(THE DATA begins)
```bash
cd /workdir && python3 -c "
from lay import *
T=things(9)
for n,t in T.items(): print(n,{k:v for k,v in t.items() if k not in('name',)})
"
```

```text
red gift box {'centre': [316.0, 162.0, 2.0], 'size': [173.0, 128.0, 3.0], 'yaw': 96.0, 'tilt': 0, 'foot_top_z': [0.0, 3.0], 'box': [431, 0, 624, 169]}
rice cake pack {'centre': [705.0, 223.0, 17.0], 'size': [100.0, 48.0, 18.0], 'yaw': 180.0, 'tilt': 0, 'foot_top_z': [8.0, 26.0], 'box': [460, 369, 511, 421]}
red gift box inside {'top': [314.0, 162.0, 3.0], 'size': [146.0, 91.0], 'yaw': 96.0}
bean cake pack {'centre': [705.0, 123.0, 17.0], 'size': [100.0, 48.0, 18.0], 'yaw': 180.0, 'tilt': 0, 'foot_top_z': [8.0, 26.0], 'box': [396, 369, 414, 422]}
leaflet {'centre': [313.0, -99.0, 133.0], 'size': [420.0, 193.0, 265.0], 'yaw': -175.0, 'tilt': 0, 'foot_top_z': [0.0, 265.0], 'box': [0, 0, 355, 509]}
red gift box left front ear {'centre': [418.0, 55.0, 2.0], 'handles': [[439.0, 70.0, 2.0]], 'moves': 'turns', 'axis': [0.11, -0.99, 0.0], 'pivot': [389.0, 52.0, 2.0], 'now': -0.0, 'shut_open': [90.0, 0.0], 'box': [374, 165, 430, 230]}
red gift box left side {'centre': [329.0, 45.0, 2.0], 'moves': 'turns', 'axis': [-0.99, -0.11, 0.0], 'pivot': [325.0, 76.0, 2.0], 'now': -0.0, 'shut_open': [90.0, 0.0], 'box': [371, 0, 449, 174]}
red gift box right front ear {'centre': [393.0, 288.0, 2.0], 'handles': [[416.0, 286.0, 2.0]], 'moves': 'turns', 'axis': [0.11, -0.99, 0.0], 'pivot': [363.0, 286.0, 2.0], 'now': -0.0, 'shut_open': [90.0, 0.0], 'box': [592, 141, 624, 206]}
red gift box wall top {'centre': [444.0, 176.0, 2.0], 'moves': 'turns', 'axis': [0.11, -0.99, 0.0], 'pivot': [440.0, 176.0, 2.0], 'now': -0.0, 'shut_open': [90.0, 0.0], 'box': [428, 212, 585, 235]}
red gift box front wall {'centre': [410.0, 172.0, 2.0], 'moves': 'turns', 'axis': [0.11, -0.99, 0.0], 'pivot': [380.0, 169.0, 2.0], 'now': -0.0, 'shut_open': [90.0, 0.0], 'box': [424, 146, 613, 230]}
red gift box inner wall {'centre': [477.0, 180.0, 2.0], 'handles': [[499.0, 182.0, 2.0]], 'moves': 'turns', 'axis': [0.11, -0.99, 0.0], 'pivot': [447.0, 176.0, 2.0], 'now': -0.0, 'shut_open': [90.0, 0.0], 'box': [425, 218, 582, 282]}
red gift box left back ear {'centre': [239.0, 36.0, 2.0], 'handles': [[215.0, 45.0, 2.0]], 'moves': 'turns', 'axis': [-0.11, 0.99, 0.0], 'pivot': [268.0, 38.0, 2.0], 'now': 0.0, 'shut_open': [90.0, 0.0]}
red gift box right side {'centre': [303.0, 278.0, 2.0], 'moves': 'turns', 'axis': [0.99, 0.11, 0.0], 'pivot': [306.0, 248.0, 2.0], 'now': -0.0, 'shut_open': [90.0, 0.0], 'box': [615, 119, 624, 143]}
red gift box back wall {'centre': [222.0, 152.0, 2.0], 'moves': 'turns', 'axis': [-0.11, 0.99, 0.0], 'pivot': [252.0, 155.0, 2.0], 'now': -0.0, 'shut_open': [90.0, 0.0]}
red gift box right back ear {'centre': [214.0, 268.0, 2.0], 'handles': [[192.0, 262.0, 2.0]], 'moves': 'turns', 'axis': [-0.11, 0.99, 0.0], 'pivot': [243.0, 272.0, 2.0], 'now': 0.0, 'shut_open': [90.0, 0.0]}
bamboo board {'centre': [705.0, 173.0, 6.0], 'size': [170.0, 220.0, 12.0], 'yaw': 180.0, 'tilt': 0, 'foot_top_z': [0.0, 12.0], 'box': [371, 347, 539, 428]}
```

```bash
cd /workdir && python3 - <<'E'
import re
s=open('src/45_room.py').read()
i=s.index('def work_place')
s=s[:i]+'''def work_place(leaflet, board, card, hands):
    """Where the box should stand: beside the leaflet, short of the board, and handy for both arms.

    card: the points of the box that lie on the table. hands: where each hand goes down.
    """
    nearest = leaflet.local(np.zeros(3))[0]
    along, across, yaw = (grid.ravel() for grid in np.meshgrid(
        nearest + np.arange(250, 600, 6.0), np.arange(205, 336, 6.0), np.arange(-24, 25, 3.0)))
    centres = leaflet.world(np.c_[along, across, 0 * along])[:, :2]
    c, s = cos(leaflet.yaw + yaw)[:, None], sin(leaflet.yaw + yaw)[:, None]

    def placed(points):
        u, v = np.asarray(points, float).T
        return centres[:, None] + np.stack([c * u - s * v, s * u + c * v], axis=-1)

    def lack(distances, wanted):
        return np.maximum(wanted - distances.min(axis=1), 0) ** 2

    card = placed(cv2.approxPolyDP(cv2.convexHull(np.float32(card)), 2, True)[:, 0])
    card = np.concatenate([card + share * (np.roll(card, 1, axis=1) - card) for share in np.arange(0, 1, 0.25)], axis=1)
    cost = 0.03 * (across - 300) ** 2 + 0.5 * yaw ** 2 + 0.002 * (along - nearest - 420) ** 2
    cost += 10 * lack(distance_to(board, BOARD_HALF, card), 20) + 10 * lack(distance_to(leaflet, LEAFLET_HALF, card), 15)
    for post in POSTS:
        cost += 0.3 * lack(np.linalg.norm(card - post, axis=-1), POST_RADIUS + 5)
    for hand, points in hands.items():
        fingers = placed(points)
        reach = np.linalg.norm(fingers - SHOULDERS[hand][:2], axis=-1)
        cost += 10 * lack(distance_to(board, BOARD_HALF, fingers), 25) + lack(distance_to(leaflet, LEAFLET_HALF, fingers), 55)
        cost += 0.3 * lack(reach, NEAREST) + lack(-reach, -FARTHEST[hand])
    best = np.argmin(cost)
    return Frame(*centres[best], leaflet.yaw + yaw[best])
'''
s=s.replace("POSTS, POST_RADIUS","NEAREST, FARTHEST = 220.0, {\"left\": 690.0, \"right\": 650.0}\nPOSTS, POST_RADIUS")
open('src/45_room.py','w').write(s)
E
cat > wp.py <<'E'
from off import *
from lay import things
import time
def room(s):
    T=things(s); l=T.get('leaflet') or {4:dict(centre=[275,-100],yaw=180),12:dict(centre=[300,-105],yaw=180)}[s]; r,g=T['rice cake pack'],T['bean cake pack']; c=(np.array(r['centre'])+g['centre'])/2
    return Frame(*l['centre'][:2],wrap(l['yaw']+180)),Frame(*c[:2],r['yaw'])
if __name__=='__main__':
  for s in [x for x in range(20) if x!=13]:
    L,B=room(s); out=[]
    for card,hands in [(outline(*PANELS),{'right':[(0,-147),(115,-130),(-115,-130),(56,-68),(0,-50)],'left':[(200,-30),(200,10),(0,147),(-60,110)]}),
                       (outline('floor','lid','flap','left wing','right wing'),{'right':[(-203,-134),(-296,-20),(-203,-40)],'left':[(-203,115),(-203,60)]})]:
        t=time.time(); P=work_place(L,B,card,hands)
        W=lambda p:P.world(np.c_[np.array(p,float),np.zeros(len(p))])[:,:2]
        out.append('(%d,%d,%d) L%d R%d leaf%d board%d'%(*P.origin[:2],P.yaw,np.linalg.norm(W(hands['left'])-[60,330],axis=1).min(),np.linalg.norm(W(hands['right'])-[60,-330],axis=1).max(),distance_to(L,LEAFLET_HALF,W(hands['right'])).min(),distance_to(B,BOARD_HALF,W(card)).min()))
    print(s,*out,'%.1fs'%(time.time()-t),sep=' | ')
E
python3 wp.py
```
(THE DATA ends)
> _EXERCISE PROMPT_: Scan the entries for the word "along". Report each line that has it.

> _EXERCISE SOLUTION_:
    along, across, yaw = (grid.ravel() for grid in np.meshgrid(
    centres = leaflet.world(np.c_[along, across, 0 * along])[:, :2]
    cost = 0.03 * (across - 300) ** 2 + 0.5 * yaw ** 2 + 0.002 * (along - nearest - 420) ** 2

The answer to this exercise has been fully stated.